Despite reduced ridership and an impending financial crisis, the Bay Area Rapid Transit system is spending hundreds of millions of dollars planning to increase its capacity. In coming years, Bay Area voters may be asked first to bail out the system, and then pay for a second transbay subway tunnel that appears to be unnecessary.
Like most U.S. transit systems, BART suffered a catastrophic drop in ridership as the COVID-19 pandemic emerged in March 2020. While it has recovered some of the lost passengers, ridership levels remain well below 2019 levels and growth is stalling. Recently, BART reported mid-week ridership about 40% of 2019 budgeted levels.
BART is experiencing a slower recovery than systems in some other metropolitan areas because the Bay Area’s tech-heavy workforce can more easily work remotely. Further, the region has experienced a population decline, and some commuters have opted to drive due to concerns over BART’s safety and cleanliness.

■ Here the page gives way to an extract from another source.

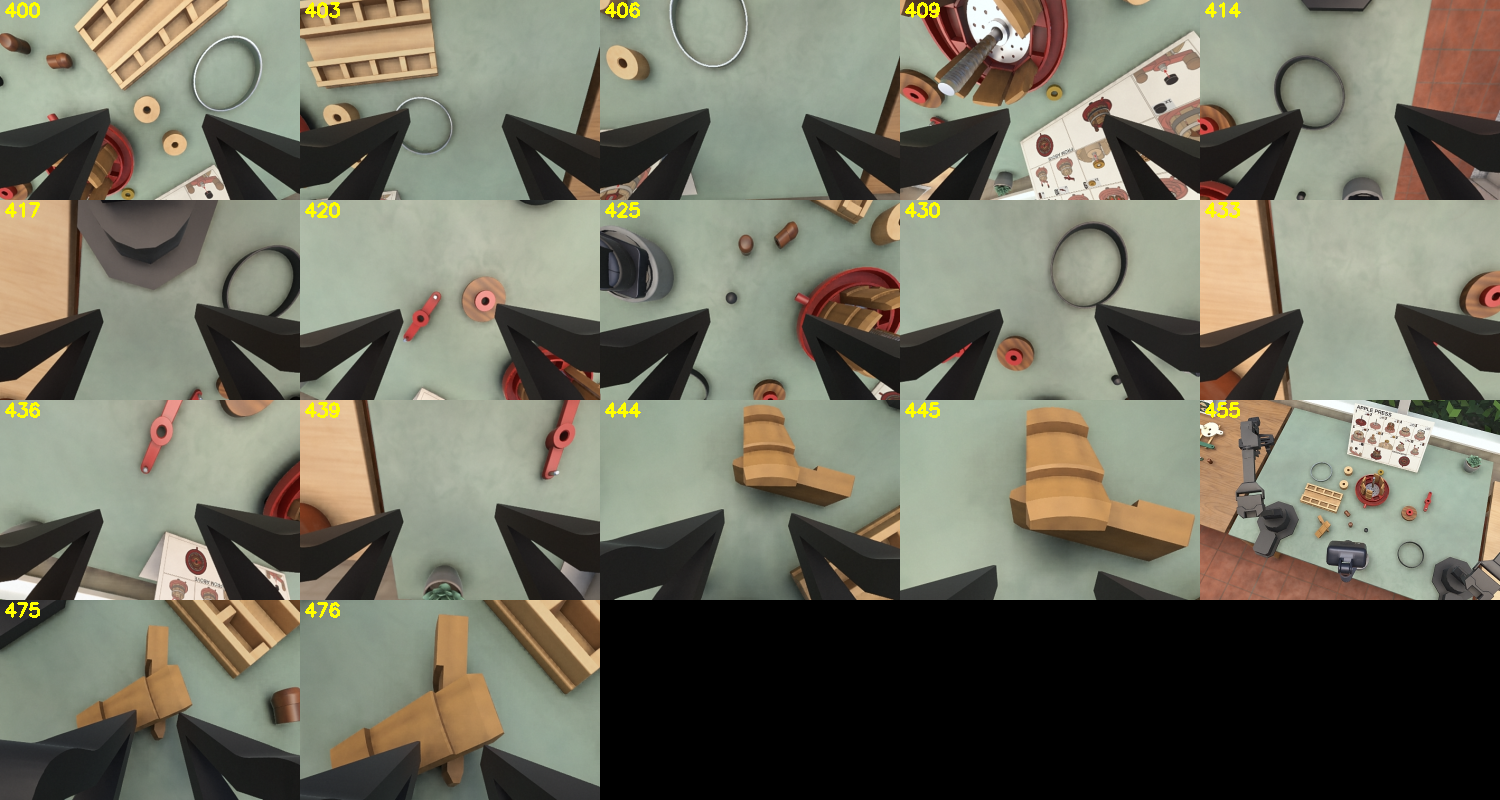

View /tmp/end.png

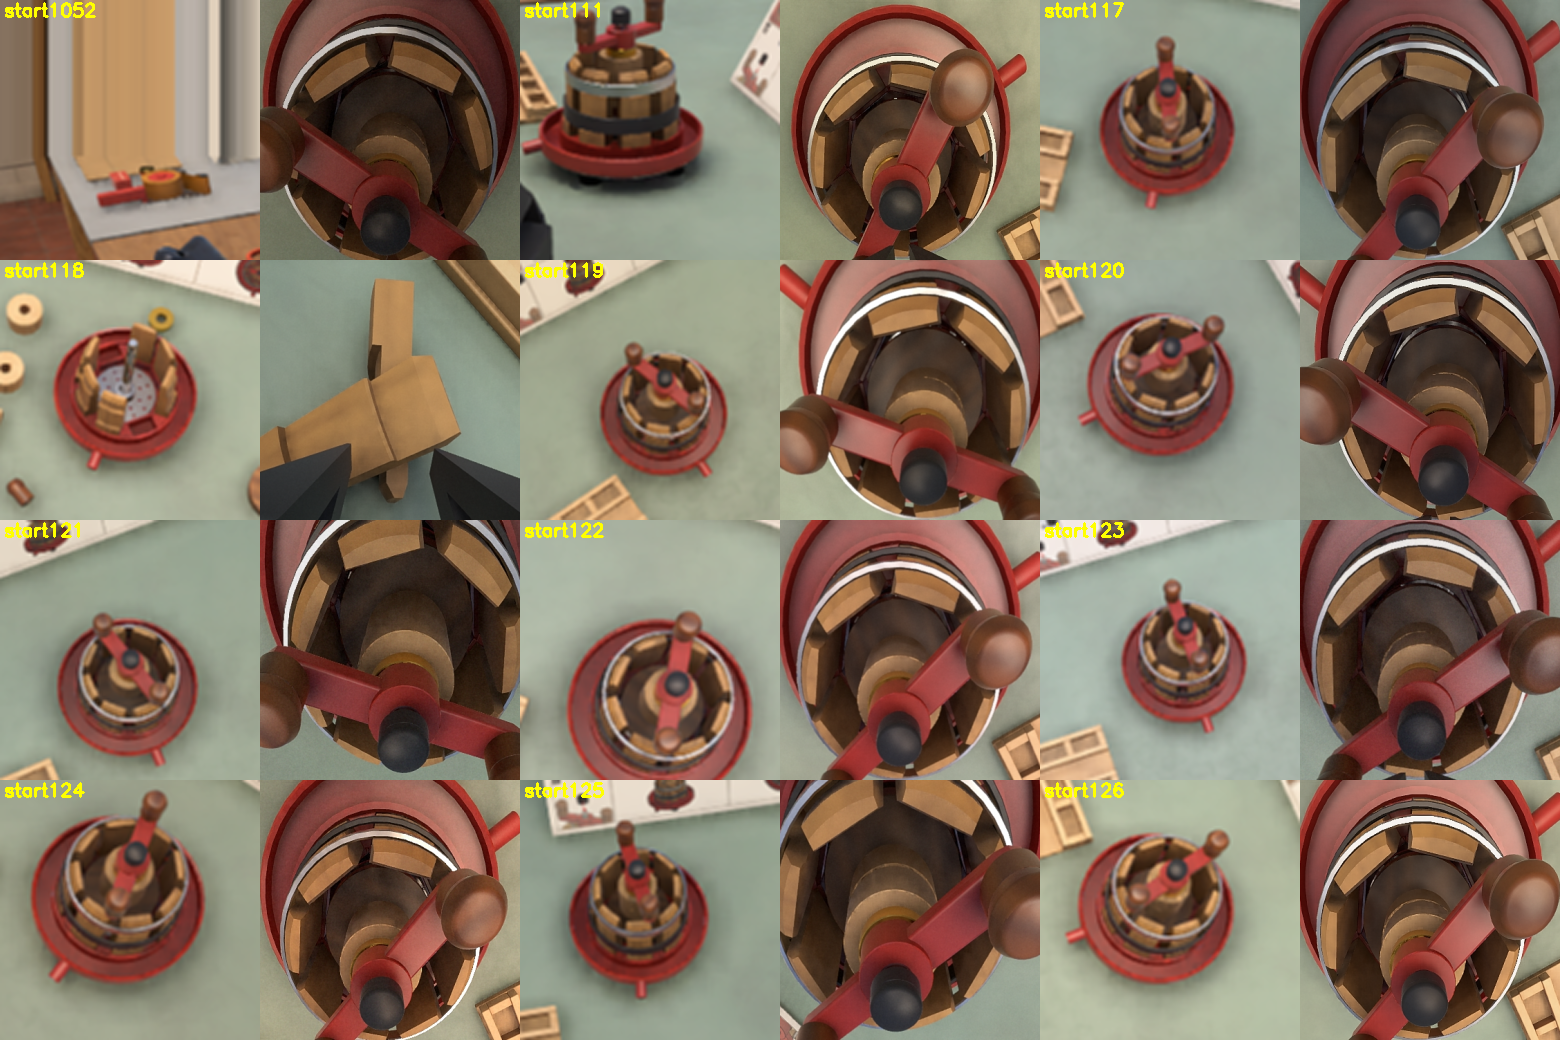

As a result, BART has experienced a steep drop in fare revenue and is only able to maintain current service levels by virtue of extraordinary federal aid provided in response to the pandemic. That aid is now expected to run out in 2025, at which point a new revenue source will be needed to avoid deep service cuts. That revenue source could be a new tax which will have to be approved by local voters as early as November 2024, but more likely in 2026. Meanwhile, BART is teaming up with other California transit agencies to seek increased state subsidies from the legislature—a heavy lift as California faces revenue shortfalls and a large 2023–24 budget deficit.